Best Way to Store Moroccan Lamb with Couscous Leftovers
- Store lamb and couscous separately
Maintains texture. - Refrigerate in airtight containers
Keeps fresh for 3–4 days. - Cool before storing
Prevents condensation. - Freeze lamb only
Couscous is best fresh.
Best Ways to Reheat Moroccan Lamb with Couscous Leftovers
- Stovetop reheating for lamb
Heat gently with a splash of stock. - Microwave for quick reheating
Convenient option. - Steam couscous lightly
Restores fluffiness. - Add moisture before reheating
Prevents dryness.
Nutritional Value (Per Serving)
- Calories: ~450 kcal
- Carbohydrates: ~40g
- Protein: ~28g
- Fat: ~20g
- Fiber: ~5g
FAQs
Can I make this dish ahead of time?
Yes, the lamb tastes even better the next day as the flavours deepen.
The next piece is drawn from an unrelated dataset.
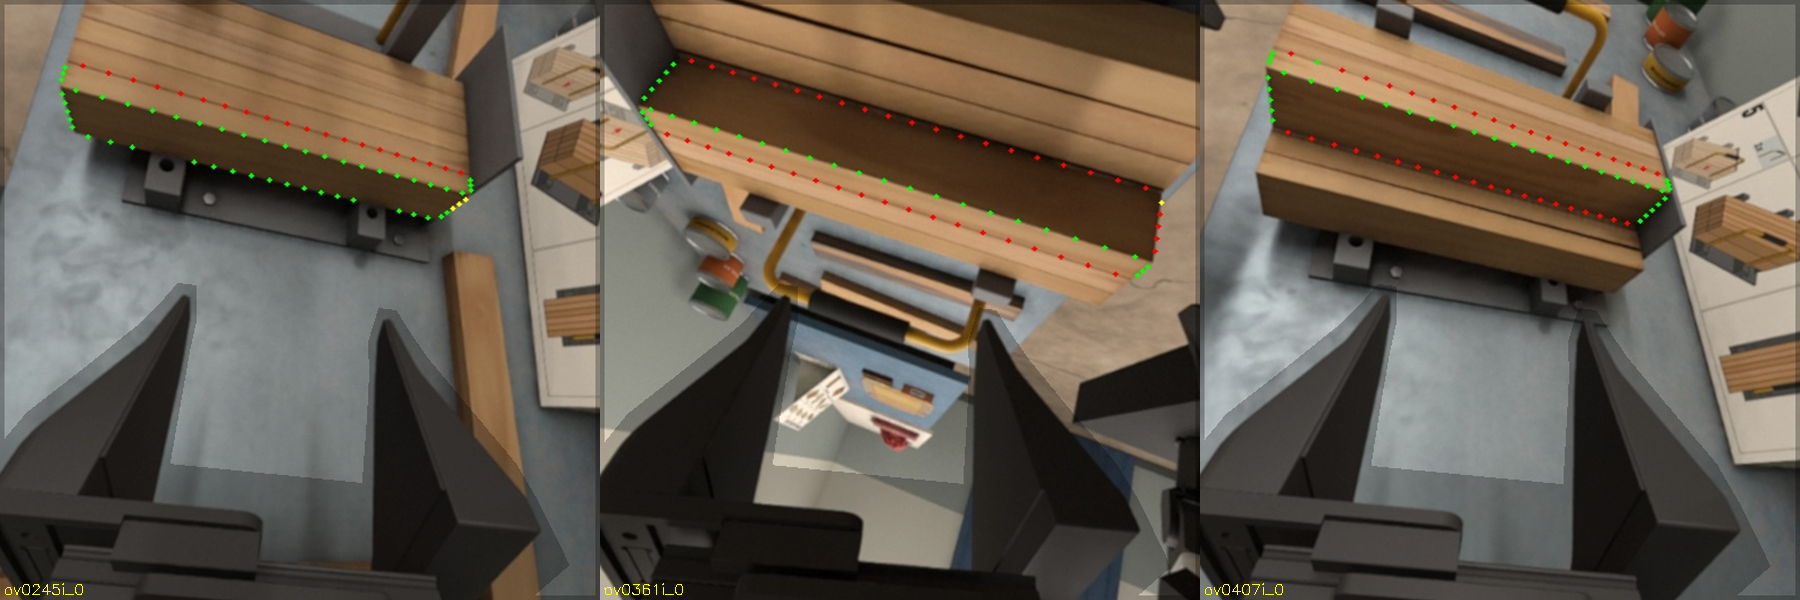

What is the best cut of lamb for this recipe?
Lamb shoulder is ideal due to its tenderness after slow cooking.
Can I use instant couscous?
Yes, instant couscous works perfectly and saves time.
How do I keep couscous fluffy?
Use the correct water ratio and fluff it with a fork after resting.
Final Words
Jamie Oliver’s Moroccan lamb with couscous is a satisfying dish that blends rich, slow-cooked flavours with light, fluffy grains. It’s simple enough to prepare yet impressive enough to serve to guests. Once you try it, it becomes a reliable go-to for comforting meals.
More recipes to add to your list
- Jamie Oliver Vegetable Curry with Coconut Milk
- Jamie Oliver Thai Red Curry
- Jamie Oliver cauliflower curry 15 minute Meals
Jamie Oliver Moroccan Lamb with Couscous
Jamie Oliver’s Moroccan lamb with couscous is a slow-cooked lamb dish flavored with spices and served over or alongside couscous, creating a hearty, aromatic meal inspired by North African cuisine.
- Prep Time: 15
- Cook Time: 75
- Total Time: 1 hour 30 minutes
- Yield: 4 1x
- Category: Main Course
- Method: Slow Simmering
- Cuisine: Moroccan
Ingredients
For the Lamb
- 500g lamb (shoulder or leg, cut into chunks)
- 1 onion (chopped)
- 2 cloves garlic (minced)
- 1 tablespoon ginger (grated)
- 1 teaspoon cumin
- 1 teaspoon paprika
- ½ teaspoon cinnamon
- 1 can (400g) chopped tomatoes
- 250ml stock
- 2 tablespoons olive oil
- Salt and pepper (to taste)
Optional additions:
- Dried apricots or raisins
- Fresh coriander or parsley
For the Couscous
- 200g couscous
- 250ml hot stock or water
- 1 tablespoon olive oil or butter
- Pinch of salt
- Fresh herbs (optional)
Instructions
Heat olive oil in a large pot. Add lamb pieces and brown on all sides, then remove and set aside.
In the same pot, sauté chopped onion until soft.
Stir in garlic and ginger, cooking until fragrant.
Add cumin, paprika, and cinnamon. Cook briefly to release aroma.
Return lamb to the pot, then add chopped tomatoes and stock. Mix well.
Cover and cook on low heat for 60–75 minutes until the lamb is tender.
Place couscous in a bowl, pour over hot stock, cover, and let it sit for 5 minutes. Fluff with a fork and mix in olive oil or butter.
Serve the lamb over couscous, garnish with herbs, and enjoy.